We sort of humored these guys as we heard their story—they had done this with several different groups, and we were just listening to the most recent escapade. For some reason, though, they stuck with this group longer than they had others, so we had to listen a little bit more. We eventually got on the group’s mailing list and started receiving its literature. My friends got a speaker from Sunrise Ranch to come out to the campus in Wisconsin. When he spoke, he gave us the standard line about love and acceptance and living what we preached, not just talking about it. So we got more and more involved.

Group Experiences

In that phase, we were not told the organization was called the Emissaries of Divine Light. The organization had a sort of front group that members referred to as The Universal Institute of Applied Ontology—ontology was a good buzzword at the time—it sounded very academic and philosophical. And I was very interested in existentialism, so this was appealing to me. We stuck with this group for a while, and it was several months, possibly even a year later, before we heard of the Society of Emissaries and later of the Emissaries of Divine Light. Again, the recruitment process and indoctrination into the group were gradual.  

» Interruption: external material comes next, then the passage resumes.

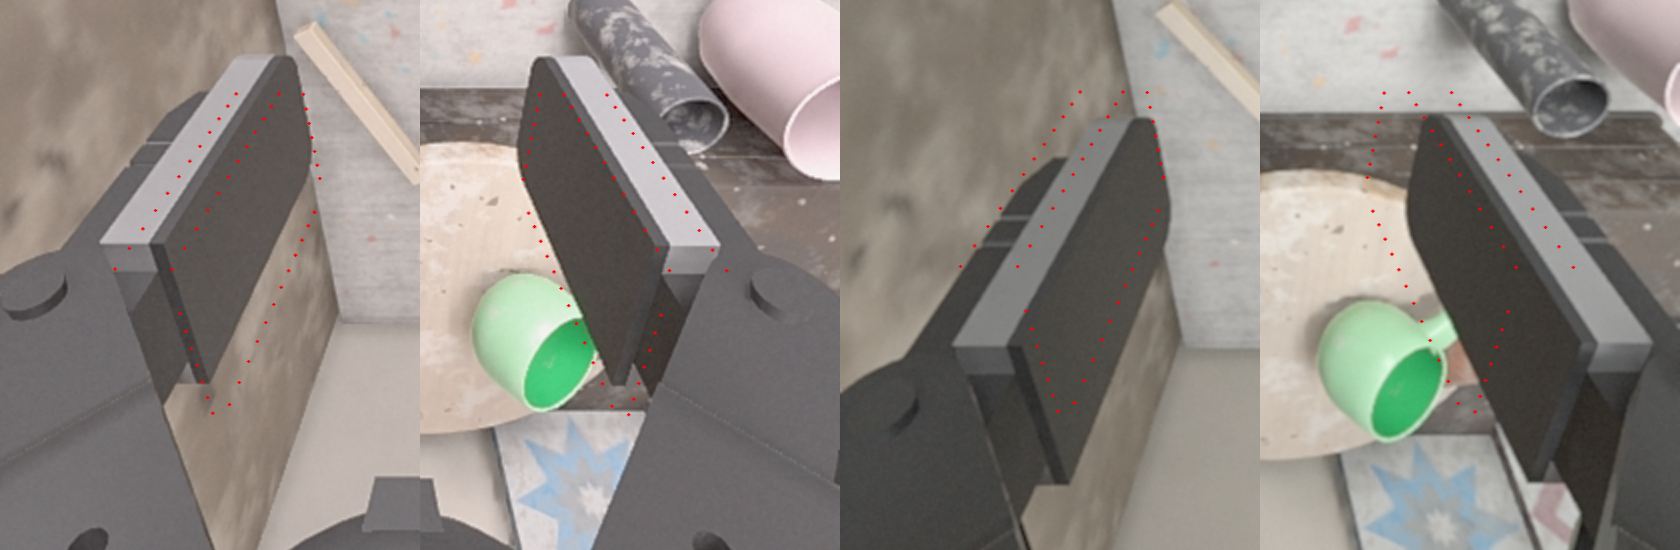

This all began in 1971. My involvement with the group continued through my years of college. The summer after my junior year, I went to a one-month-long class in upstate New York, which is really where the indoctrination set in. The class involved all of Lifton’s eight points of thought reform. We were isolated. We were outnumbered. We had four hours of classes every morning. The group dynamics were very strong, because half the people attending the class were already members. We ate all of our meals together. We had what they called a “work pattern” in the afternoon; then, after supper, we had either more classes or lots of homework to do. We were not to contact family. That wasn’t an absolute; it was just a strong suggestion. And with only one phone on the property, contact was difficult. We had no televisions (there were one or two televisions on the property, but some of the leaders owned them, so we didn’t have access to the news or anything else). The milieu control and the indoctrination through the classes were thorough.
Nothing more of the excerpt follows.